Homemade Matzoh in 18 Minutes Flat – mixed, rolled and baked!

Homemade Matzoh | Artisan Bread in Five Minutes a Day

This week is the start of Passover and there will be a lot of matzoh consumed. Does anyone really love the taste of matzoh? I would guess not, unless you have a penchant for eating cardboard. I have very fond memories of eating matzoh with my grandparents at Passover, however it wasn’t the taste as much as the tradition. But, that doesn’t have to be the case if you make homemade matzoh. It is one of the easiest and fastest flatbreads there is. In fact, it is dictated by Jewish tradition that matzoh be made in 18 minutes. The Jews had 18 minutes to flee Egypt and therefore didn’t have time to let their bread leaven. They mixed the dough and baked it right away. This recipe makes 6 good-sized matzoh, which is just the right amount for a small gathering and you’ll be able to mix, roll and bake in 18 minutes flat. If you need more than that, I recommend getting your friends or family to help with the rolling and have a couple of baking stones on the ready. Obviously this won’t be Kosher for Passover, but if you are okay with that, it is the BEST matzoh you will ever eat. Even if you can’t partake during Passover, I recommend you try homemade matzoh another day.

And, I suggest everyone, of any faith, or none at all, try this bread, just because it is fantastic!

Flour, Water, Salt and Oil | Artisan Bread in Five Minutes a Day

Homemade Matzoh

2 cups all-purpose flour

1 teaspoon kosher salt

1 tablespoon olive oil

3/4 cup water

Preheat oven to 500°F with Baking Steel or Pizza Stone on the middle rack.

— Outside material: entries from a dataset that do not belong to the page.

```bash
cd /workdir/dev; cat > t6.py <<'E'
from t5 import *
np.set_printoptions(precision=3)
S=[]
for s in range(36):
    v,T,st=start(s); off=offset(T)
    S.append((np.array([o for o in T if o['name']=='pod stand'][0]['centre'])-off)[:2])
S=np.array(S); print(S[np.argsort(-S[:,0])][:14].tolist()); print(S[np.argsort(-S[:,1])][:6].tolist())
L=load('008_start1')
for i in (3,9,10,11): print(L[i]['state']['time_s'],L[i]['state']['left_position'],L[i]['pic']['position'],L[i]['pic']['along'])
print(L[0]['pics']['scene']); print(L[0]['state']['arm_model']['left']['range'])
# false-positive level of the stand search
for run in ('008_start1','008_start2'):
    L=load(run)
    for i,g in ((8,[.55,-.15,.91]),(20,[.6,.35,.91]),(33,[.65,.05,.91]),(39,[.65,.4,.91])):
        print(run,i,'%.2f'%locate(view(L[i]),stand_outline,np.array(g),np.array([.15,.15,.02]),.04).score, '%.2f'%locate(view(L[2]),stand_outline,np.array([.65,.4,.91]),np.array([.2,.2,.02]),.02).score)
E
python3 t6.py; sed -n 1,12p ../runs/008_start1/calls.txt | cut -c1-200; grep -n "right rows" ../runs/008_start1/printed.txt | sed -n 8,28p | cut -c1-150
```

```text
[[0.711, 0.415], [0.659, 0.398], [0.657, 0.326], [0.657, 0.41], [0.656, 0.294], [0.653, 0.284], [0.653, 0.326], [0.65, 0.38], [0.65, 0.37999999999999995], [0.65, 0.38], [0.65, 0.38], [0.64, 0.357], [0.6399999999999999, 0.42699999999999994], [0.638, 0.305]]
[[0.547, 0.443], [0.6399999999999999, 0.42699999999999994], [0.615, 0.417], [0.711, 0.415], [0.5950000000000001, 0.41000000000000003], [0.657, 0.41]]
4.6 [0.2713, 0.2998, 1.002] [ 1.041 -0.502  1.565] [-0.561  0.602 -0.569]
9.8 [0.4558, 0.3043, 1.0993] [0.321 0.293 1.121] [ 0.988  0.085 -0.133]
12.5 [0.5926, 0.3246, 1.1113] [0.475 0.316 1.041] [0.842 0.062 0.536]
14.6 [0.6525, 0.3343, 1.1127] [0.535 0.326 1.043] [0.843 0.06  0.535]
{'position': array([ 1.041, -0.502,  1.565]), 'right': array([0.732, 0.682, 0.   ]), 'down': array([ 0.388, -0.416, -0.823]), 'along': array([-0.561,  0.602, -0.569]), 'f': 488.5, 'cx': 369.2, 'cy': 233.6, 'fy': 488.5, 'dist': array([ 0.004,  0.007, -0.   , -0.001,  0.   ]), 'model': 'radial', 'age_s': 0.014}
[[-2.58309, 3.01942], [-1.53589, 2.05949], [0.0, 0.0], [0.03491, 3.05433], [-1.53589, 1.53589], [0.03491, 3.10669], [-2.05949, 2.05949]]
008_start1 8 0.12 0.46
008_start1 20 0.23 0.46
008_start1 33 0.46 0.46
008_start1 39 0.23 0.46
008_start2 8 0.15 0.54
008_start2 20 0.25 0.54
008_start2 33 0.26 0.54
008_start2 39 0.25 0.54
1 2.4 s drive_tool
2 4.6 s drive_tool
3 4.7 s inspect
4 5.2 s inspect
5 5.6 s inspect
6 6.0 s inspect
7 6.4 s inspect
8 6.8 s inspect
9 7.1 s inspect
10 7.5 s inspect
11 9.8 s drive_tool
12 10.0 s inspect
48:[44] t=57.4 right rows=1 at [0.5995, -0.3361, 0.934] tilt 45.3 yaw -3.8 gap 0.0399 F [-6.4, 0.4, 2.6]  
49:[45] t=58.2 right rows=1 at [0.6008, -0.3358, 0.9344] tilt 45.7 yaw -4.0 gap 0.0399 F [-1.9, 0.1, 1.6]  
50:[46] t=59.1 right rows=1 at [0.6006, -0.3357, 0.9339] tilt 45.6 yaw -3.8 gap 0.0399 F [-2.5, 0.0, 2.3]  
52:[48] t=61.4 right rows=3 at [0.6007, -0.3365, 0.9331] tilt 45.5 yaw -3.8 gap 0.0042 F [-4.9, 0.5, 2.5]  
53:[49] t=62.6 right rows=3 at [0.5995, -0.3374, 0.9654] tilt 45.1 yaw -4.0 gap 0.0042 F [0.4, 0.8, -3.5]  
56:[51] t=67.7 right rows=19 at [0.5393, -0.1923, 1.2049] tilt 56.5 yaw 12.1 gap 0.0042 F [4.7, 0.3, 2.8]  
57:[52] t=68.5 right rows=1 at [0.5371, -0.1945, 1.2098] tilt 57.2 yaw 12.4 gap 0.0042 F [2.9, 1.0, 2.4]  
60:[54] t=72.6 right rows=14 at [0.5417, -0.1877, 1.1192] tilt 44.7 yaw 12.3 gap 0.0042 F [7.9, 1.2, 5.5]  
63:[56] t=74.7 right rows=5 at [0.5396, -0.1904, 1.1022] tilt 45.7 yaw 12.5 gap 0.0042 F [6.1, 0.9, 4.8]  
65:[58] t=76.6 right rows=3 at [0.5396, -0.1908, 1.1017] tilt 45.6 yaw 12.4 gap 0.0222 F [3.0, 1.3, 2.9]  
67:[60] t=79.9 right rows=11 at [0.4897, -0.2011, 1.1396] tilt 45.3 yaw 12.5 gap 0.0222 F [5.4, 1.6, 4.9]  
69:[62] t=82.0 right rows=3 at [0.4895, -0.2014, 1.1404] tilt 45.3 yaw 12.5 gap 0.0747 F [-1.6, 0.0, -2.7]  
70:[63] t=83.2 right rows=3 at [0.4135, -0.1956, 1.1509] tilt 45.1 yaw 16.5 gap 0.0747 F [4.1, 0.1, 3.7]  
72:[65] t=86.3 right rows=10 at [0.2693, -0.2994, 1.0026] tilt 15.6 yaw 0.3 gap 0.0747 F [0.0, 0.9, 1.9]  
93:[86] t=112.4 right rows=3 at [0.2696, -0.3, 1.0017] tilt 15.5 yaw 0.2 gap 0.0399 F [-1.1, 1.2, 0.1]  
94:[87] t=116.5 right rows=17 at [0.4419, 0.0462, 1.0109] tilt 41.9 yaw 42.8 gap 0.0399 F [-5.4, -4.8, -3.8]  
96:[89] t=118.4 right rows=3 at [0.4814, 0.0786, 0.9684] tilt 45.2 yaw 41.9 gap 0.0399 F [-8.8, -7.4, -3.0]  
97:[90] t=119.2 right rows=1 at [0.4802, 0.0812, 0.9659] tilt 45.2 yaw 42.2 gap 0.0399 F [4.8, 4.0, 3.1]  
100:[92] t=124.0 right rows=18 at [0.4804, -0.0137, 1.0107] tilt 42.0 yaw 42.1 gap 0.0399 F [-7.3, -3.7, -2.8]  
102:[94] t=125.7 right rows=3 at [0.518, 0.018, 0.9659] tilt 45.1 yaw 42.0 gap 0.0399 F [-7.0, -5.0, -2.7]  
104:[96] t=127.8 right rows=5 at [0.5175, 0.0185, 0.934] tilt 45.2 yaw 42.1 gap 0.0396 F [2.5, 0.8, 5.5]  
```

Matzoh Dough | Artisan Bread in Five Minutes a Day

Set your timer for 18 minutes. For some this will be a crucial part of the recipe and for others it will just be fun to see if you can complete the project in that amount of time. It is important to have everything ready to go, so you don’t waste any time gathering equipment or ingredients.

In a large bowl, mix the flour, salt, oil and water together until a ball comes together.

Homemade Matzoh Dough Divided into 6 Pieces | Artisan Bread in Five Minutes a Day

Divide the ball into 6 pieces with a bench scraper.

Homemade Matzoh Dough Rolled Out | Artisan Bread in Five Minutes a Day

Roll each piece very, very thin. I find a heavy Marble Rolling Pin works well for this, since you need to get the job done fast and you want it so thin. Way back in the day, matzoh wasn’t square, so just let the dough dictate the shape, we’re just concerned about getting it as thin as possible.

Homemade Matzoh Dough Rolled Out and Docked with a Fork | Artisan Bread in Five Minutes a Day

Use a fork to dock the dough, so it won’t puff too much in the oven.

Homemade Matzoh on a Cooling Rack | Artisan Bread in Five Minutes a Day

Slide the dough on to the preheated baking stone using a Pizza Peel and bake for about 2 minutes and then flip the dough to bake the other side. You will want to bake more than one at a time to get them all done within 18 minutes. I used two baking stones in the oven at one time. If you have a double wall oven, then you are in great shape to get this done in time.

The matzoh will be golden and crisp when it is done. Let it cool on a rack.

A Pile of Homemade Matzoh | Artisan Bread in Five Minutes a Day

They are thin and absolutely delicious.

Homemade Matzoh | Artisan Bread in Five Minutes a Day

Store them in a dry spot in the kitchen or in the cool oven.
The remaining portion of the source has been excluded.